- DVD cover
- Directed by: Alan White
- Written by: Marty Denniss
- Produced by: Alan White Julio Caro
- Starring: Marty Denniss Hugh Jackman
- Cinematography: John Swaffield
- Edited by: Jane Moran
- Music by: Don Miller-Robinson Louis Tillett
- Production company: Radical Media
- Distributed by: Palace Films Southern Star Entertainment Umbrella Entertainment
- Release date: 1 January 1999;
- Running time: 90 minutes
- Country: Australia
- Language: English
- Box office: $183,691

= Erskineville Kings =

Erskineville Kings is a 1999 Australian drama film directed and produced by Alan White. The film was produced by Radical Media made for Palace Films on a minimal budget. It was released on 1 January 1999.

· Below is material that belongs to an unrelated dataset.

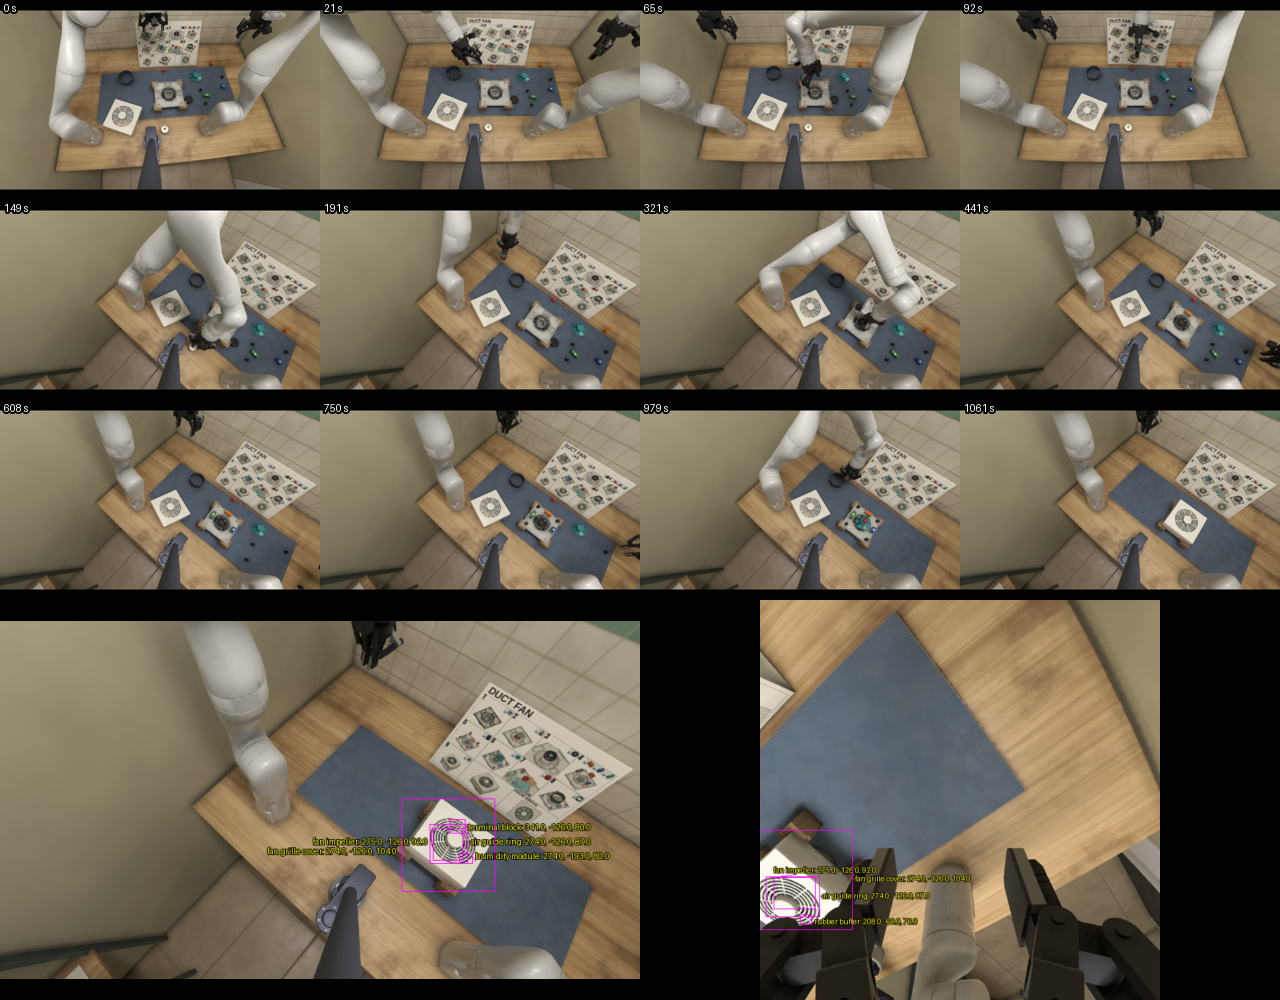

The lead actor, Hugh Jackman, in his film debut, won the Film Critics Circle of Australia award for Best Male Actor.

==Plot==
The film deals with the story of two brothers. Barky (Marty Denniss) is 25 years old and returning to Sydney after two years of living in the northern sugar cane growing areas. He has returned home to attend the funeral of his father. The film begins with Barky's arrival at Central station at dawn, seeking the whereabouts of his brother, Wace (Hugh Jackman). We learn from flashbacks that he left home two years ago to escape the clutches of his father's violent rages. Wace, the older brother, is not too happy about Barky's prolonged absence, having been left to manage looking after their father in his last years of life. After walking through the streets he finds an old mate of his, Wayne (Joel Edgerton), who informs him of the location of his brother. He succeeds in finding his brother through the help of Wayne and friends, who all end up at a pub where it is revealed that Barky and Wace's mother left the family fifteen years earlier and that Wace hastened his father's death after he was struck down by a stroke. Barky also crosses paths with his ex-girlfriend, Lanny, and manages to rekindle the relationship.

==Cast==
- Marty Denniss as Barky
- Hugh Jackman as Wace
- Joel Edgerton as Wayne
- Andrew Wholley as Coppa
- Leah Vandenberg as Lanny
- Aaron Blabey as Trunny
- Paul Dawber as Father
- Roy Billing as Ticket Officer
- Roxane Wilson as Eve
- Mercia Deane-Johns as Barmaid

==Production==
The film was shot in the streets of Newtown, Millers Point, and Chippendale, New South Wales, including inside Bob Gould's bookshop in Newtown and the Hollywood Hotel in Surry Hills. The title of the movie refers to the King's Hotel, a fictional hotel in which most of the movie takes place.

==Box office==
Erskineville Kings grossed $183,691 at the box office in Australia.

==Home entertainment==
The film has been released on DVD by Umbrella Entertainment.